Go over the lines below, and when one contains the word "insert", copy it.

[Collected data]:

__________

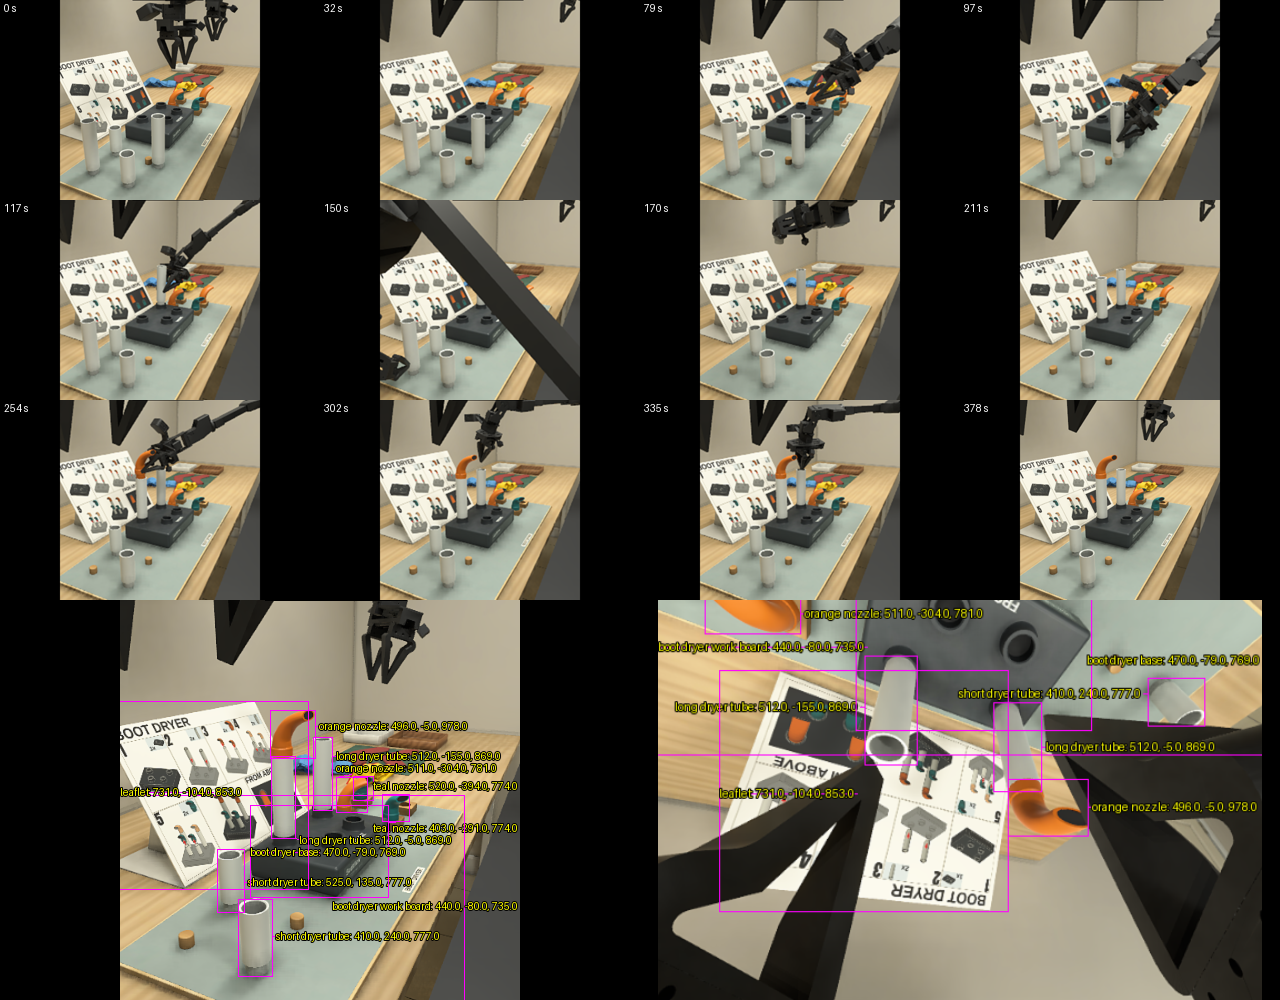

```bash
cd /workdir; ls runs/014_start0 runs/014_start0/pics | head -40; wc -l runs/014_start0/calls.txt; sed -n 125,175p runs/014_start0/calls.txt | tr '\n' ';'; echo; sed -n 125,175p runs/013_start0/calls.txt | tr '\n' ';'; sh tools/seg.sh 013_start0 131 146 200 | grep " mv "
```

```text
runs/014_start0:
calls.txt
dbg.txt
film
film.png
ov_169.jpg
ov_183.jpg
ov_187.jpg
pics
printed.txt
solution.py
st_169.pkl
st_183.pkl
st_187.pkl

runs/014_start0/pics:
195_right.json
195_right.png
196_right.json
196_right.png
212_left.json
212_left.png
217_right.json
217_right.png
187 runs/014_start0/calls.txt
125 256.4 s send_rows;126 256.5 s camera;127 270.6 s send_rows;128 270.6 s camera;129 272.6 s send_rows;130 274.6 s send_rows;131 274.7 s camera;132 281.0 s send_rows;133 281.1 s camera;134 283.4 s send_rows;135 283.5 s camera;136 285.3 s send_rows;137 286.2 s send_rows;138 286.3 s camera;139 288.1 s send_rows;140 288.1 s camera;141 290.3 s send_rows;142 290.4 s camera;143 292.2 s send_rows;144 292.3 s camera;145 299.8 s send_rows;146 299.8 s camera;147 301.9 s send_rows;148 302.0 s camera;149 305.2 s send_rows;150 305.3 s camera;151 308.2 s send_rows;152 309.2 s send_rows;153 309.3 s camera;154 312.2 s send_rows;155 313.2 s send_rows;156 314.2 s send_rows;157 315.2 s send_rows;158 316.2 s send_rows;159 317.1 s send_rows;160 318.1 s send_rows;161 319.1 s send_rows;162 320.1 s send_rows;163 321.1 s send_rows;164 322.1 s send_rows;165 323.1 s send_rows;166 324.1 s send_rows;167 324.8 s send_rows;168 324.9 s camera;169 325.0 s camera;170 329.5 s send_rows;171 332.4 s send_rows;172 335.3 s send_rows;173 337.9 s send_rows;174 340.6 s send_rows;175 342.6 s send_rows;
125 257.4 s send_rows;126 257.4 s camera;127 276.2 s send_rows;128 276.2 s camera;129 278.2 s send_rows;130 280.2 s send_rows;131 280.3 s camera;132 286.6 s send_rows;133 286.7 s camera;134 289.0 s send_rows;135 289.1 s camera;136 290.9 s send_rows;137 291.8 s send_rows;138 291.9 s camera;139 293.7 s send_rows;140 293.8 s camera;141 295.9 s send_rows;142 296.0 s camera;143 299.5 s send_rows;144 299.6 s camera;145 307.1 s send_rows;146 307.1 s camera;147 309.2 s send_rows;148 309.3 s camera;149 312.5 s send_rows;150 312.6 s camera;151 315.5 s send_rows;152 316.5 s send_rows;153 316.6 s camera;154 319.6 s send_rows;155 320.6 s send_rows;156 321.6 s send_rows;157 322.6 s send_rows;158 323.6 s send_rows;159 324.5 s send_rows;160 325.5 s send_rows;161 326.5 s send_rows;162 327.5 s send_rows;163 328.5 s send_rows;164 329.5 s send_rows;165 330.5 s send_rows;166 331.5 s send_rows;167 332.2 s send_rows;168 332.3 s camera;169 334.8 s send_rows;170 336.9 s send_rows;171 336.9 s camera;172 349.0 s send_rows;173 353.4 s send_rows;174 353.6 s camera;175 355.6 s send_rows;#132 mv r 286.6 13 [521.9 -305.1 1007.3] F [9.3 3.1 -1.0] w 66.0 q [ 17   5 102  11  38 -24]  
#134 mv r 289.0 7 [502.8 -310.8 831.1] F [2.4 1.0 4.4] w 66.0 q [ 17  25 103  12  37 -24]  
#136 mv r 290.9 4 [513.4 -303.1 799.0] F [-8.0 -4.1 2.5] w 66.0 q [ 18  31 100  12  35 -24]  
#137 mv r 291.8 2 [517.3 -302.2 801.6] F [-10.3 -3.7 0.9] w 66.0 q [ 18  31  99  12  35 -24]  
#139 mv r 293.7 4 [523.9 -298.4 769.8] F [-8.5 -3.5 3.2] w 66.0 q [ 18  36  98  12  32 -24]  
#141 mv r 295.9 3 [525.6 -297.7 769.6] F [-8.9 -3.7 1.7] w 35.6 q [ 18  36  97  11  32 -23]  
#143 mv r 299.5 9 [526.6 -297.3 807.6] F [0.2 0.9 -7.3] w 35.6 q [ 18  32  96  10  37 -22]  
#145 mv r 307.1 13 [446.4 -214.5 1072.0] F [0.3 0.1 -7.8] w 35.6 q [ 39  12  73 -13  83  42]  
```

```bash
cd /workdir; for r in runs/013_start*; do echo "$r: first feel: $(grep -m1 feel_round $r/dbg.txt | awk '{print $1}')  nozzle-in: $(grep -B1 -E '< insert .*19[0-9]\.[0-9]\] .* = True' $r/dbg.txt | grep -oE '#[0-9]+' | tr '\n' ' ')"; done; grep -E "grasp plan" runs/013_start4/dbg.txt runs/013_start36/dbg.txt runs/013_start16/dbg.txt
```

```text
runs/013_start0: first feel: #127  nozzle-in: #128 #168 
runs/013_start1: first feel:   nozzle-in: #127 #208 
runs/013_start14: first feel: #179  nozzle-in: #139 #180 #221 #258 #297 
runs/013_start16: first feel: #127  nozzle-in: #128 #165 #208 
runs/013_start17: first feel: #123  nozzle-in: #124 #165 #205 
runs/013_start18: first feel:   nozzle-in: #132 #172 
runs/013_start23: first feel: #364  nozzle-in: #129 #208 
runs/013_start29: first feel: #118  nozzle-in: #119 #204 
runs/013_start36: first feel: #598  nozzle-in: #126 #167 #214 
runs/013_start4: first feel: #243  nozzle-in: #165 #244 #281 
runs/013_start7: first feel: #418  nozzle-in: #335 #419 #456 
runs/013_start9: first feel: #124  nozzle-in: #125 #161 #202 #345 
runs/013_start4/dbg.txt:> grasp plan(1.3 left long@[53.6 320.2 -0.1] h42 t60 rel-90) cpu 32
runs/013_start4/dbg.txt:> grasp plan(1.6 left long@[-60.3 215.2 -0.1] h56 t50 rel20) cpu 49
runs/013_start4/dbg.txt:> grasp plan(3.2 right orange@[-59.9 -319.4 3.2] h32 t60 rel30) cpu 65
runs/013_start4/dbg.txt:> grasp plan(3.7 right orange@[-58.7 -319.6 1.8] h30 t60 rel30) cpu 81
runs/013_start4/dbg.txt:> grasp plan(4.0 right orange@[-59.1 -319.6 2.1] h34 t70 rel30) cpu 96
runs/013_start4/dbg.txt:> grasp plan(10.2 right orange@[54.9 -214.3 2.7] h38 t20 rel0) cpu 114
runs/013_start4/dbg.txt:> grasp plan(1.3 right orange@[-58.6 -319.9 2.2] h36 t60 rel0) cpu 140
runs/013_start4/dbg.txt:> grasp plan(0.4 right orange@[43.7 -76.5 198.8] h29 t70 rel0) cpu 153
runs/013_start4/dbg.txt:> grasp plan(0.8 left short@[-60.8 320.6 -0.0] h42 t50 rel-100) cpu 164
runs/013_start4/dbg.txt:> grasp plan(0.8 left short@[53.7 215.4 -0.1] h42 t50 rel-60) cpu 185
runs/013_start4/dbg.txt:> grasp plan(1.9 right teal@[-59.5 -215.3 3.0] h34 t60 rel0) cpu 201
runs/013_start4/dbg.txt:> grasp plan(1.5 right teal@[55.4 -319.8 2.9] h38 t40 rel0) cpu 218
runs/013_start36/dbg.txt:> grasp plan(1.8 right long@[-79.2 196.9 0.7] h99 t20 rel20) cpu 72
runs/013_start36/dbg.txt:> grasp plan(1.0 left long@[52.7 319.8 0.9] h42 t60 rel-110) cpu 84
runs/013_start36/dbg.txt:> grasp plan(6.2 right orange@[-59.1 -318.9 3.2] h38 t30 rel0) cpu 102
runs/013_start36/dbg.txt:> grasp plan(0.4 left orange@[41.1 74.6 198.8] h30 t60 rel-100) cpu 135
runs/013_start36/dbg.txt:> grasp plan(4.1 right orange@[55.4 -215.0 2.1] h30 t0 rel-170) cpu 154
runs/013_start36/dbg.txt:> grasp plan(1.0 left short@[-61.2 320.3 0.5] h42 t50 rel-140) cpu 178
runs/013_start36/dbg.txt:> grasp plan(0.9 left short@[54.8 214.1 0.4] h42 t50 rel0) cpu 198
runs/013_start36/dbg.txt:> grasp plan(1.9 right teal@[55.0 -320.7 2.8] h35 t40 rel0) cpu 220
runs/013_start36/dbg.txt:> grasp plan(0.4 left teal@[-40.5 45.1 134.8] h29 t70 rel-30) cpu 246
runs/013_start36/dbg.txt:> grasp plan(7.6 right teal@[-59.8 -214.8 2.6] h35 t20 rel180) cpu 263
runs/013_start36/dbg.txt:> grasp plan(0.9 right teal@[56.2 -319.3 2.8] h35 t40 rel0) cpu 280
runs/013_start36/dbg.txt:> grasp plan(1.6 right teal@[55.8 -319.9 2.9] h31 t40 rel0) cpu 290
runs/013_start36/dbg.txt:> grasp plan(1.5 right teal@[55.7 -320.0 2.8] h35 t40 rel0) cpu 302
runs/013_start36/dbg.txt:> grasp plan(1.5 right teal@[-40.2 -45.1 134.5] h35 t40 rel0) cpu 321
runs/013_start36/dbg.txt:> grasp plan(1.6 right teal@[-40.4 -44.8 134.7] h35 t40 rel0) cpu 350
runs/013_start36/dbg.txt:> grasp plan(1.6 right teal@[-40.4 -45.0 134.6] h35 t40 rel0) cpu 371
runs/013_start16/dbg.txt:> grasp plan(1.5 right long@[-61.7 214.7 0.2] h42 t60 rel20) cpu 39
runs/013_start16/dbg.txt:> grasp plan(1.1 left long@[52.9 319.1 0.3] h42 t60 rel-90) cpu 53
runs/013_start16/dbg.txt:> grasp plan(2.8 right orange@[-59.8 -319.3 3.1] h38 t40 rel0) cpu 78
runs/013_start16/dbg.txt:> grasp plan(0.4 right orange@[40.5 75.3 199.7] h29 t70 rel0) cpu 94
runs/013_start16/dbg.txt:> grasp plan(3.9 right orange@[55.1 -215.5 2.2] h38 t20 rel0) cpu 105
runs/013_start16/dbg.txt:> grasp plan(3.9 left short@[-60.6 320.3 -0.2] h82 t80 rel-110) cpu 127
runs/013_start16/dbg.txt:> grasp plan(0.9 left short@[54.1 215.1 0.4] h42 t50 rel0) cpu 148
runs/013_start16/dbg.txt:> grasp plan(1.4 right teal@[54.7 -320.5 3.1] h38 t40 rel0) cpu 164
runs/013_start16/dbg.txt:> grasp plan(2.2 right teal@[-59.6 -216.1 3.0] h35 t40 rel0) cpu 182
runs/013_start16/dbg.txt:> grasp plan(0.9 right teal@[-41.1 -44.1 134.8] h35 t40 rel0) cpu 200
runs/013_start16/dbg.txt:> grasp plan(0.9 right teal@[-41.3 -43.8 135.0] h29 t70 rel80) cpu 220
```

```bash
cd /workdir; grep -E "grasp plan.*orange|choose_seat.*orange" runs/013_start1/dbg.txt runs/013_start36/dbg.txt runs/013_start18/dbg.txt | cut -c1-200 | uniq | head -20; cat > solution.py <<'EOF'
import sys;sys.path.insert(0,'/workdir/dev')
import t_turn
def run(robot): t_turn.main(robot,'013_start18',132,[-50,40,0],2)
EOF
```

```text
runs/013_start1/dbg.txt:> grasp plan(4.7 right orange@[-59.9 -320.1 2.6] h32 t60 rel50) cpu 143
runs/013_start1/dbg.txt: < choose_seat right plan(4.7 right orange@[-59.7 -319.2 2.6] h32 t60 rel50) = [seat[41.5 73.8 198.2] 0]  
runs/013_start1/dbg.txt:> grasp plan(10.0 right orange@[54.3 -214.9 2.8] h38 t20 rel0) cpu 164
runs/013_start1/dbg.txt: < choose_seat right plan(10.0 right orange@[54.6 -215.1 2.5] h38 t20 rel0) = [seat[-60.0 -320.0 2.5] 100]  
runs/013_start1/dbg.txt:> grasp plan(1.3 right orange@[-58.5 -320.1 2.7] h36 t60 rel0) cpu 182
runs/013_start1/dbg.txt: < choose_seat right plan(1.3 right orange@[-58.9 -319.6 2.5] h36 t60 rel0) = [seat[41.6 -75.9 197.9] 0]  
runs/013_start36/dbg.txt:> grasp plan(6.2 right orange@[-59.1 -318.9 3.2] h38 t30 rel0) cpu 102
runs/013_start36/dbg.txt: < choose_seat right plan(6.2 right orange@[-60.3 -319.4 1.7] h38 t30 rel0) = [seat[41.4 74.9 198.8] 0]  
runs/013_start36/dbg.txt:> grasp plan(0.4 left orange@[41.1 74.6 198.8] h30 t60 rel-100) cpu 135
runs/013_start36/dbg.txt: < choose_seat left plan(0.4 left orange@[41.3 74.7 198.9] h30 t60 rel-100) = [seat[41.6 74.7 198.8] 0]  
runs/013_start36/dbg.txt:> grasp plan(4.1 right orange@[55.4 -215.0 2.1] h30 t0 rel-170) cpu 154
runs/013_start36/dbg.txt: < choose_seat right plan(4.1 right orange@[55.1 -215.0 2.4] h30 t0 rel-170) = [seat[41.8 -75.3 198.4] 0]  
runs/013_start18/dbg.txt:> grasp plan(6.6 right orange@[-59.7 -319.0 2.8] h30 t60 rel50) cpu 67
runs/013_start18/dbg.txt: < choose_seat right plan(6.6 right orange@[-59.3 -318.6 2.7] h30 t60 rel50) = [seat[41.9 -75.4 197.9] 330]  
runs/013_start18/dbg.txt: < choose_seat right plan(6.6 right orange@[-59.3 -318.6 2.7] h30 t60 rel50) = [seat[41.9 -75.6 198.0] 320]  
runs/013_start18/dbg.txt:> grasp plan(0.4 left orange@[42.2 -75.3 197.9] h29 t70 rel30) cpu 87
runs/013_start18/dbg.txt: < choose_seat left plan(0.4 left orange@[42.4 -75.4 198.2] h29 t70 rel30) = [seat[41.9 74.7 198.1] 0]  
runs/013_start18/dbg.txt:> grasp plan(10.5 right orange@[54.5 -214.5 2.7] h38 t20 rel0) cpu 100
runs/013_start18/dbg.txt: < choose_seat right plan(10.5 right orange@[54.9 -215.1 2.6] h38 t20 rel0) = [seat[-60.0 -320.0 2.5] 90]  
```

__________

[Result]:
cd /workdir; for r in runs/013_start*; do echo "$r: first feel: $(grep -m1 feel_round $r/dbg.txt | awk '{print $1}')  nozzle-in: $(grep -B1 -E '< insert .*19[0-9]\.[0-9]\] .* = True' $r/dbg.txt | grep -oE '#[0-9]+' | tr '\n' ' ')"; done; grep -E "grasp plan" runs/013_start4/dbg.txt runs/013_start36/dbg.txt runs/013_start16/dbg.txt
import sys;sys.path.insert(0,'/workdir/dev')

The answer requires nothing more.